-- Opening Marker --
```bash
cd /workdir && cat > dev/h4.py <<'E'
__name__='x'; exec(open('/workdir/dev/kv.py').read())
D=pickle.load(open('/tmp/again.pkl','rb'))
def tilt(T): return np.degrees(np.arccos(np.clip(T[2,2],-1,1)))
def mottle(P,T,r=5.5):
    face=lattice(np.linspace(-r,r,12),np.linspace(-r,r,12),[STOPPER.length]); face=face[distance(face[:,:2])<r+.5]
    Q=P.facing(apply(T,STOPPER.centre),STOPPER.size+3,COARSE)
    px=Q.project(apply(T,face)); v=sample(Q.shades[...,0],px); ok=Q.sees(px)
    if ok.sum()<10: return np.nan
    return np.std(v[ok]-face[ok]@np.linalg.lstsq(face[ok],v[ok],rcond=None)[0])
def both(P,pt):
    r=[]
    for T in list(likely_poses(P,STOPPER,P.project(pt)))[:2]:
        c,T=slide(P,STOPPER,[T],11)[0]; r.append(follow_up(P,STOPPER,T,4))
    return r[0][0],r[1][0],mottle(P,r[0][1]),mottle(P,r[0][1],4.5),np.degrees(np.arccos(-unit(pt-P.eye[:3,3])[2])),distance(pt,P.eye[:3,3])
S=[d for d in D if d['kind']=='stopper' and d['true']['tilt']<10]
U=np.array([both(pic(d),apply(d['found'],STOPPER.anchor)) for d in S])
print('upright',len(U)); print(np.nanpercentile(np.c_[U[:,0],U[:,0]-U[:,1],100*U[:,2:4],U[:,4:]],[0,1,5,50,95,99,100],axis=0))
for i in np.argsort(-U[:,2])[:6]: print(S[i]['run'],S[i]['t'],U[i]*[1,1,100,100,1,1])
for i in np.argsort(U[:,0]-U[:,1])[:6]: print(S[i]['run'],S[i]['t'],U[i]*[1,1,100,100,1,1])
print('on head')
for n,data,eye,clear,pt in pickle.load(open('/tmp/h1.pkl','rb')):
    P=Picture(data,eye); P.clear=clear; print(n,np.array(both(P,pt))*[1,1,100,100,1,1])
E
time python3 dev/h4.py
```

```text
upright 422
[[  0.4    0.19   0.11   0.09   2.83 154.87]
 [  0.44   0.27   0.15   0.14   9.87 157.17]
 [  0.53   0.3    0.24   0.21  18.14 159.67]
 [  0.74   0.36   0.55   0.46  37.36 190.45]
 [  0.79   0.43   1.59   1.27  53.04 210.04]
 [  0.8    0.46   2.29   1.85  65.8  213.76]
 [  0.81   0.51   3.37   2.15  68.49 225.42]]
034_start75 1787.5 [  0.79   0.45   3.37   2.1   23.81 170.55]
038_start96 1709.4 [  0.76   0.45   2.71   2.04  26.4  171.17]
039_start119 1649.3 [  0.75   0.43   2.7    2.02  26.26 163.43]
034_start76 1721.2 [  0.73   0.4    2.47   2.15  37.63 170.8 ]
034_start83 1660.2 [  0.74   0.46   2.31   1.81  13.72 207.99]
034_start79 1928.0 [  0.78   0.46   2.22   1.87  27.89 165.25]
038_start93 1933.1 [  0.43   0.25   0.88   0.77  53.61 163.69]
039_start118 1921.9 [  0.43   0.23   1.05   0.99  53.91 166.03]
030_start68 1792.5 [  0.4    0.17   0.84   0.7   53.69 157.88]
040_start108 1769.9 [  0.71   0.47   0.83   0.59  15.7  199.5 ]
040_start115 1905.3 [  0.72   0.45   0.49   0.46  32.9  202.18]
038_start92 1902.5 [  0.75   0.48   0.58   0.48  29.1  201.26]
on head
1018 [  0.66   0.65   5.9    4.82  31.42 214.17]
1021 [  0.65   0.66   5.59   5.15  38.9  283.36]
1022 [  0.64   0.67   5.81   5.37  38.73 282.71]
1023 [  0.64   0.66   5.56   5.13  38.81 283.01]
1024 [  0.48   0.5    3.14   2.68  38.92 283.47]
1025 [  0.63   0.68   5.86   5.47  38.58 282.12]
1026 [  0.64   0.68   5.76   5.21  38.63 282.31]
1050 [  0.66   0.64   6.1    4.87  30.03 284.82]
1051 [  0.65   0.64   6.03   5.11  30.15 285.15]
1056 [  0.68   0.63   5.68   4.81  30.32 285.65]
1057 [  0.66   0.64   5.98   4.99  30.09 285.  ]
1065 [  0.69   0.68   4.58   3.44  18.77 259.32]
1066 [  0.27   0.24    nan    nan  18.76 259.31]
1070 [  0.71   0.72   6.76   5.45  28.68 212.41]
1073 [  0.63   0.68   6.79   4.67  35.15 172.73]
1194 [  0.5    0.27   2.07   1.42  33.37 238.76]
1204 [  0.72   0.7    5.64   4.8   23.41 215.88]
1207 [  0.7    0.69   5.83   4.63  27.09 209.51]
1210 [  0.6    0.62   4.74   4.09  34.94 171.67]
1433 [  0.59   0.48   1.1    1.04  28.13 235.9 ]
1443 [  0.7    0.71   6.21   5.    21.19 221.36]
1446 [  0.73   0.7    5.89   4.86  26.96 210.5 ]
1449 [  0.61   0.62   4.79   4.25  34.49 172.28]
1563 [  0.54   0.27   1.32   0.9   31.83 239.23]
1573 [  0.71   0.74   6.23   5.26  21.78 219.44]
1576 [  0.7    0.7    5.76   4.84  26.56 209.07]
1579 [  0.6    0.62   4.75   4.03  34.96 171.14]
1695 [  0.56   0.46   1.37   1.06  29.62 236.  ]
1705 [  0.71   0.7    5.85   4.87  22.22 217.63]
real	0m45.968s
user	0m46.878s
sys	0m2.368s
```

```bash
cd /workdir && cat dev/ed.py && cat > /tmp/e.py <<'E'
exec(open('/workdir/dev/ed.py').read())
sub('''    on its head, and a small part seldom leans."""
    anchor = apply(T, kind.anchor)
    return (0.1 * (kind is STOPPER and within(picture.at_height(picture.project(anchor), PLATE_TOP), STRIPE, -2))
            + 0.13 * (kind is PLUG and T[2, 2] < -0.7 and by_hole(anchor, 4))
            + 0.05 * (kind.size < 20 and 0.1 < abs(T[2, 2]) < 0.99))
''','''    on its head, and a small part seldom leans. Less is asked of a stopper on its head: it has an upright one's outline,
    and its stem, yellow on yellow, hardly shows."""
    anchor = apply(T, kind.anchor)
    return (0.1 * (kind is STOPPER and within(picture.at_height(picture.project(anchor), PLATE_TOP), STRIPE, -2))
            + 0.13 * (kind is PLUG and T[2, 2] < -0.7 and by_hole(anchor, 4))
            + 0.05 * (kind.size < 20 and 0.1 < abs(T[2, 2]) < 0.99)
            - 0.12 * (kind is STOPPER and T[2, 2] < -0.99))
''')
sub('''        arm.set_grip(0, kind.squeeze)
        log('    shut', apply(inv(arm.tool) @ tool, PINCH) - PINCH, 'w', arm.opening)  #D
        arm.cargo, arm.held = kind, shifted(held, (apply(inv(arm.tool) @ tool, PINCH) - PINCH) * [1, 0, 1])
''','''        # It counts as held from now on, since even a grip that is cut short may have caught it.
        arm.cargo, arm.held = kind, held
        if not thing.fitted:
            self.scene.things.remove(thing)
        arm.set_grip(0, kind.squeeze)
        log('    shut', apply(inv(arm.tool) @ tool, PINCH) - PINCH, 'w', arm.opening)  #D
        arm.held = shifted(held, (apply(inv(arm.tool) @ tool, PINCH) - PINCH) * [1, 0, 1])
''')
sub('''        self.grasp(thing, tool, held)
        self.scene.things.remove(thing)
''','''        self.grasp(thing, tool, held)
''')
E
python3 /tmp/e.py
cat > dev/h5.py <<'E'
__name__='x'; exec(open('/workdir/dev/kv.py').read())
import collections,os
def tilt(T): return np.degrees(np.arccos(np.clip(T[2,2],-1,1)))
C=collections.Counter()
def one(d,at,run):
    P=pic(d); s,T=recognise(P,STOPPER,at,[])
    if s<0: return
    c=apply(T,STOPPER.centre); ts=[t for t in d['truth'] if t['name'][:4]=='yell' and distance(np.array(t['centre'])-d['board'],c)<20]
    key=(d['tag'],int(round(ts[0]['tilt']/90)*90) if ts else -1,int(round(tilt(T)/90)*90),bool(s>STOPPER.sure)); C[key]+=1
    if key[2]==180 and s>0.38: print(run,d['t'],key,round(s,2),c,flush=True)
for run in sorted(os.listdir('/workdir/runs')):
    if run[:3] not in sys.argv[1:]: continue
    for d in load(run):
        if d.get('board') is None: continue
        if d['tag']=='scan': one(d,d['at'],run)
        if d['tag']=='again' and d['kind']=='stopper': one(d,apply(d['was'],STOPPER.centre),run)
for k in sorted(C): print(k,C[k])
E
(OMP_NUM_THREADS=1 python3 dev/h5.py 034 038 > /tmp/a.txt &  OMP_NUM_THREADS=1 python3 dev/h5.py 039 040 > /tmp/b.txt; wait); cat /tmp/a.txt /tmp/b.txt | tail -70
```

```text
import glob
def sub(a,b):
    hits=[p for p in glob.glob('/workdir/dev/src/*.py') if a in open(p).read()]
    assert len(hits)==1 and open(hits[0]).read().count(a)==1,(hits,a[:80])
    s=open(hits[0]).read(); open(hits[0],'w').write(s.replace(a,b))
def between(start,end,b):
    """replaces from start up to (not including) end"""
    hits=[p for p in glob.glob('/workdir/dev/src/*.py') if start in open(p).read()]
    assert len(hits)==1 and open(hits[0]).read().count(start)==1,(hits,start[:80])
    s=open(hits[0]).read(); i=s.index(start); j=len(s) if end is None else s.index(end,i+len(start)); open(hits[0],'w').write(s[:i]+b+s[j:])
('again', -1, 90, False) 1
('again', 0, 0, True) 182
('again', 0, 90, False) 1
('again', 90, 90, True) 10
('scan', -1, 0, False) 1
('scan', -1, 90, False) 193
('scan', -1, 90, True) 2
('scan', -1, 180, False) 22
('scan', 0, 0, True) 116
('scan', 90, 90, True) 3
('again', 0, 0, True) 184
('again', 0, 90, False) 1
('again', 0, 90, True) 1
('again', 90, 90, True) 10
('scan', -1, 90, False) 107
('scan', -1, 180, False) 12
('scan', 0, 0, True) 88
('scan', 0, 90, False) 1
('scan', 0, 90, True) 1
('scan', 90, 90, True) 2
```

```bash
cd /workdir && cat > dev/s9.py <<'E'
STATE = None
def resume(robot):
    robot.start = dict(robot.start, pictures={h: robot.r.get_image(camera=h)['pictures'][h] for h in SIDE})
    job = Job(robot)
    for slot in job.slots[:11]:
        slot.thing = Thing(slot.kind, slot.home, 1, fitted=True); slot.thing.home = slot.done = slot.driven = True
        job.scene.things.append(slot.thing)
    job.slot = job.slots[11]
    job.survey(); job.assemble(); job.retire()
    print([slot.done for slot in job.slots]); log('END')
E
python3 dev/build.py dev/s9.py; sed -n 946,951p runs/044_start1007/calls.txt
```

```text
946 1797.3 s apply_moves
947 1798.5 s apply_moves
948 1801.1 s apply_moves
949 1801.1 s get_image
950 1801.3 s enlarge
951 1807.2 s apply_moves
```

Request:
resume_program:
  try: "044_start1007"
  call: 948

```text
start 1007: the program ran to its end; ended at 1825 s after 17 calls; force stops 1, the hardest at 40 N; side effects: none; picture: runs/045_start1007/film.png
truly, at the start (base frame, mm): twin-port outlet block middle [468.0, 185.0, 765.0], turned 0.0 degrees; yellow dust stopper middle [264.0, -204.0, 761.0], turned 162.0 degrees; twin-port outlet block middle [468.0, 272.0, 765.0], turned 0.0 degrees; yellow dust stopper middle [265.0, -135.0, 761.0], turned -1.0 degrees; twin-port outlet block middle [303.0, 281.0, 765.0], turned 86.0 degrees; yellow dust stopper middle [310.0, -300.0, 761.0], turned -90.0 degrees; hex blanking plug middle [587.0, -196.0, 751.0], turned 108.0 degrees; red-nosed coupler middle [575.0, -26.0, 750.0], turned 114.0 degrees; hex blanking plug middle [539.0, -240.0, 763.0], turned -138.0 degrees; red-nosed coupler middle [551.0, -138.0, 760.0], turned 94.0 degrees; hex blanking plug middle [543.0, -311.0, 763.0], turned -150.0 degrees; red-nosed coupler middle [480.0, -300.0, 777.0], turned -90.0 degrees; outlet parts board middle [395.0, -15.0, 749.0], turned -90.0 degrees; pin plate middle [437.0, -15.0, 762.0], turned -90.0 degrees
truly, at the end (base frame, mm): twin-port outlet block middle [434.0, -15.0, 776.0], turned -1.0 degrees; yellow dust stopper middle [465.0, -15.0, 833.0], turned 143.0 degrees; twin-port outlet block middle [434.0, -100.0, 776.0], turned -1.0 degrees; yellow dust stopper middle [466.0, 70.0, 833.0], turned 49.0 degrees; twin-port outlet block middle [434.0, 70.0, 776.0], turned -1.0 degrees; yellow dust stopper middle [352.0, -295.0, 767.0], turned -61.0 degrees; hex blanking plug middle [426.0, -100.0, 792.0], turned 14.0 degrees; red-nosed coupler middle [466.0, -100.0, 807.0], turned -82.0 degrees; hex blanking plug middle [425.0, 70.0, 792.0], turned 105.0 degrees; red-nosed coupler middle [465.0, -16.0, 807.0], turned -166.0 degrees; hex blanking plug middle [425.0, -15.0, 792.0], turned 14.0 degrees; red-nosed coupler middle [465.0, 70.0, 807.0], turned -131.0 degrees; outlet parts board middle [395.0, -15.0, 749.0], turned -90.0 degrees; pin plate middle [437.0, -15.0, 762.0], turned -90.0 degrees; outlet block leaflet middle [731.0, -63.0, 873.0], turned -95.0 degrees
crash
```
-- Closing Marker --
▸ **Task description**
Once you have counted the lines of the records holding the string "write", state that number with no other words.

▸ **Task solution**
2